Fue como si hubiera pasado las últimas semanas en un estado de constante necesidad, con un anhelo que se había negado a reconocer.

Él se inclinó y su lengua aleteó sobre los pezones. El gemido que salió de los labios de Jessica parecía proceder de otra persona. Era un gemido de honda satisfacción. La boca de Bruno le cubrió el pezón y se puso a succionar, haciendo que ella se retorciera, sonriera y le clavara los dedos en el pelo.

Su entrepierna se mojó y separó los muslos, sabiendo que la mano de él encontraría la hambrienta humedad que había bajo las braguitas de encaje. Con la falda subida, Bruno comenzó a acariciarle el interior de los muslos al tiempo que lamía y jugaba con sus pechos en la boca.

—¿Ves? No tengas miedo. El matrimonio no será tan malo como tu anticipas.
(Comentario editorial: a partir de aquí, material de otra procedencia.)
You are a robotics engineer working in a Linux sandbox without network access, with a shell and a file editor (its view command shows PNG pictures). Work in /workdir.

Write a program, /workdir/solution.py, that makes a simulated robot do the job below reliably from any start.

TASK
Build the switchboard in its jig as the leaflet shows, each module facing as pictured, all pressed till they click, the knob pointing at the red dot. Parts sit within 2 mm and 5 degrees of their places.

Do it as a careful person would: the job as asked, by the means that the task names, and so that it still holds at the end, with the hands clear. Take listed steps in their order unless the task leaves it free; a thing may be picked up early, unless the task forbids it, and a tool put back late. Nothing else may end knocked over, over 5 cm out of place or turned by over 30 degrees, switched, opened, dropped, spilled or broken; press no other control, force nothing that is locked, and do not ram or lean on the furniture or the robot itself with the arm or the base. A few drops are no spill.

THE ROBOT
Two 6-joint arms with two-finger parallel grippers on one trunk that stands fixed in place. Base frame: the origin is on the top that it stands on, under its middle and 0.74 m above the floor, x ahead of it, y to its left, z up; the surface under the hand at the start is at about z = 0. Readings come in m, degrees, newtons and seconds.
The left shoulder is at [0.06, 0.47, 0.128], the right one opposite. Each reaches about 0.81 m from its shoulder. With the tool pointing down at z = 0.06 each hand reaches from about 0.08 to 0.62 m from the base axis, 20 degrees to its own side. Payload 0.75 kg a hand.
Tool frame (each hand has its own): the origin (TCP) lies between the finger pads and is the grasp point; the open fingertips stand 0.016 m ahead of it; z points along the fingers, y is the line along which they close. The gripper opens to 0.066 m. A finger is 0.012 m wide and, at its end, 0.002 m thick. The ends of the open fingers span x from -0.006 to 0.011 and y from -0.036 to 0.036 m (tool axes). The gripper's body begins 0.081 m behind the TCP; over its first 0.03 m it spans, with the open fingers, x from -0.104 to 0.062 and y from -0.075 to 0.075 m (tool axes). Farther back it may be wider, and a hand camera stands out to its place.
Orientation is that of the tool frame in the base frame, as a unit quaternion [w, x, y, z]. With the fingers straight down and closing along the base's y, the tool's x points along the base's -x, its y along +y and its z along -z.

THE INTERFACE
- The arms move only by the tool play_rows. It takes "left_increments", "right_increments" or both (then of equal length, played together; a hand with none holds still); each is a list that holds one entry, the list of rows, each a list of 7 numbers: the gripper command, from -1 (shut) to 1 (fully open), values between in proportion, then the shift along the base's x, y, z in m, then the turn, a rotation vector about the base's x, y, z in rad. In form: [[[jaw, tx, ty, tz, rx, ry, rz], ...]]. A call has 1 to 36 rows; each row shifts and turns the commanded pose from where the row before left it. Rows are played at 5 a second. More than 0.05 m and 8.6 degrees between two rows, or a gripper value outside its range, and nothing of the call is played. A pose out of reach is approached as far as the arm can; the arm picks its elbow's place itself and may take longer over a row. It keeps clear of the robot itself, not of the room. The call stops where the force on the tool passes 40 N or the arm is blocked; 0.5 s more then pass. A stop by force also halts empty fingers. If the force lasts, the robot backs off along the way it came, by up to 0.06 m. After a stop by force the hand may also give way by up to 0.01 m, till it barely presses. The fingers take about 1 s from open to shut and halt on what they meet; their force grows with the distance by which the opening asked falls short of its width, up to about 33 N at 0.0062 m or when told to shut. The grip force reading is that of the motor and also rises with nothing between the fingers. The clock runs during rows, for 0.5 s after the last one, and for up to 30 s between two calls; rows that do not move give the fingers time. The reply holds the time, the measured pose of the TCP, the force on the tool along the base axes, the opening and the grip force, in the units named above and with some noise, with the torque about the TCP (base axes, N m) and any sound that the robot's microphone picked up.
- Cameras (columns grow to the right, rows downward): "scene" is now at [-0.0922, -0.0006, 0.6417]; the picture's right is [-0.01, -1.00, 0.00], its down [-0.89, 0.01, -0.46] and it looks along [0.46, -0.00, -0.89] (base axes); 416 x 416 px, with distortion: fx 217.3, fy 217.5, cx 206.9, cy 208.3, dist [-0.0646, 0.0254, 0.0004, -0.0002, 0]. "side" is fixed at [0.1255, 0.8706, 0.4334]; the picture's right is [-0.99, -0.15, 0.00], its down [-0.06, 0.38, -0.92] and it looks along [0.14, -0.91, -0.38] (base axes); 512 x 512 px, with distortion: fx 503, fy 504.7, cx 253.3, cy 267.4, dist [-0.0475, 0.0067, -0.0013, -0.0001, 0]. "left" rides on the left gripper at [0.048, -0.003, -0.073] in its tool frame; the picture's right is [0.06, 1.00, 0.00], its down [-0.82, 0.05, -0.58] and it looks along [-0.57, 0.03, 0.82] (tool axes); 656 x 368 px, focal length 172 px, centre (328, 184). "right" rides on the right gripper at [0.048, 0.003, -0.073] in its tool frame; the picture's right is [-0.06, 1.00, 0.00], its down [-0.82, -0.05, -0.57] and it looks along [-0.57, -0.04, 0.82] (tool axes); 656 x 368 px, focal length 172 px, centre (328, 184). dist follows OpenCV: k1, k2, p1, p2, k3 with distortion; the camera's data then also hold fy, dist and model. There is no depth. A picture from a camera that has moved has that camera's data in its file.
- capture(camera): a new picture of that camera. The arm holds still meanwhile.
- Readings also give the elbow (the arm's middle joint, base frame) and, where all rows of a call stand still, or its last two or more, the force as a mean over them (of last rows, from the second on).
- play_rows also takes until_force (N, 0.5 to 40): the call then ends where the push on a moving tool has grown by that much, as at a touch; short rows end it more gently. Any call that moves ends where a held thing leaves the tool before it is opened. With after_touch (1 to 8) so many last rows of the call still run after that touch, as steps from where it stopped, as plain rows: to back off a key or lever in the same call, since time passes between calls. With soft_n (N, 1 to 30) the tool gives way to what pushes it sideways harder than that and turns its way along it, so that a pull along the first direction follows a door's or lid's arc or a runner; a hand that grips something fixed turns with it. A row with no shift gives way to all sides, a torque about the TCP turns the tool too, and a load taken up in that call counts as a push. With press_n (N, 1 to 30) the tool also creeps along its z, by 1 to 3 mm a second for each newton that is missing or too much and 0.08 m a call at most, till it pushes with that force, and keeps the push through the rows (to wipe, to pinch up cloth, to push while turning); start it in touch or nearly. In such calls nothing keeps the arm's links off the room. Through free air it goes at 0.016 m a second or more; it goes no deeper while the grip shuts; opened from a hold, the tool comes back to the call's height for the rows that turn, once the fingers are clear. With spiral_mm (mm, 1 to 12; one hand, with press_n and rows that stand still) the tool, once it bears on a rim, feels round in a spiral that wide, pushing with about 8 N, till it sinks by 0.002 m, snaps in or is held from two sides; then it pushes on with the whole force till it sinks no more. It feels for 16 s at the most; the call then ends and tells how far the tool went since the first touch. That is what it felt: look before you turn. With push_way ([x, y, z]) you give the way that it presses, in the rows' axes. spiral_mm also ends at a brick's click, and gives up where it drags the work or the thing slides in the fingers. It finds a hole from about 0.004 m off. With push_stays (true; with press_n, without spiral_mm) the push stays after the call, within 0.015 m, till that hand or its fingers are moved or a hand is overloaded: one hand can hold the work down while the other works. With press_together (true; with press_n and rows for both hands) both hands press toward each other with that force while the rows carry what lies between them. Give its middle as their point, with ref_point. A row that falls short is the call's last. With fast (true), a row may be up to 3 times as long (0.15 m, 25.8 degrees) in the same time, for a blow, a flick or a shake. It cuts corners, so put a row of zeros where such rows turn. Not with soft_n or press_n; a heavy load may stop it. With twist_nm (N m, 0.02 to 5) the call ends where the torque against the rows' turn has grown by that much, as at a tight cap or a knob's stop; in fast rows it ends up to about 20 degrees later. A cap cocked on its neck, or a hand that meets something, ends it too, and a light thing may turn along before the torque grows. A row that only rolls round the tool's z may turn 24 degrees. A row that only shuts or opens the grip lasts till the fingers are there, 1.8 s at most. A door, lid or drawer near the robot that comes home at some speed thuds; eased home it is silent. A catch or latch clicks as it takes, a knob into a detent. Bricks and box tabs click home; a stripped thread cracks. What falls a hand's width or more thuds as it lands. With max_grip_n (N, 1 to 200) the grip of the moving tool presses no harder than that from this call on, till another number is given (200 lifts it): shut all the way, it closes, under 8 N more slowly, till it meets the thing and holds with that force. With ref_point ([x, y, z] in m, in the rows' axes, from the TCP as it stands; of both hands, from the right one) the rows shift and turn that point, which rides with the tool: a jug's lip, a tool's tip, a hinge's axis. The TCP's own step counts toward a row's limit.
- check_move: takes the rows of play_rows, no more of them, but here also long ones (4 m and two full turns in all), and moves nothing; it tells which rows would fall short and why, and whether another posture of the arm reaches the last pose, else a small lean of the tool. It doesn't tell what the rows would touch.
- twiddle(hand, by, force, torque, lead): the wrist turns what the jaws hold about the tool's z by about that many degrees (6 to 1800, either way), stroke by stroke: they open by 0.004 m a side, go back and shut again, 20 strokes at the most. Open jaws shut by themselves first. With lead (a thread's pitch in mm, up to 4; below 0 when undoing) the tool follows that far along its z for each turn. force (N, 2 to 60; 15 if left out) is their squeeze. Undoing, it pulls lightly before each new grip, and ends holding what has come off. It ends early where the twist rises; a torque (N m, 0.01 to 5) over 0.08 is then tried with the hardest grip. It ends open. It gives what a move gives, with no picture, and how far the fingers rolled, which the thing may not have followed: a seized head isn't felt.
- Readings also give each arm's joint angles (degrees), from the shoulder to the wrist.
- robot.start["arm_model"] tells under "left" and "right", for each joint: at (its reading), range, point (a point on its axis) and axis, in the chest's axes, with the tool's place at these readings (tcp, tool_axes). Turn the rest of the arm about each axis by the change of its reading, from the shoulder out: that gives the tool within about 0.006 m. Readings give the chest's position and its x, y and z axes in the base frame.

Las palabras tardaron un segundo en penetrar en ella pero en cuanto lo hicieron, su cerebro se activó y se puso a analizar lo que había dicho.

La idea de vivir con Bruno, de casarse con él, de tener que ocultar su amor como si fuera un secreto sucio, ofrecía la perspectiva de un dolor constante. Pero que la tocara, sabiendo que no la amaba y que, con el tiempo, probablemente también tocaría a otras mujeres, sería insoportable.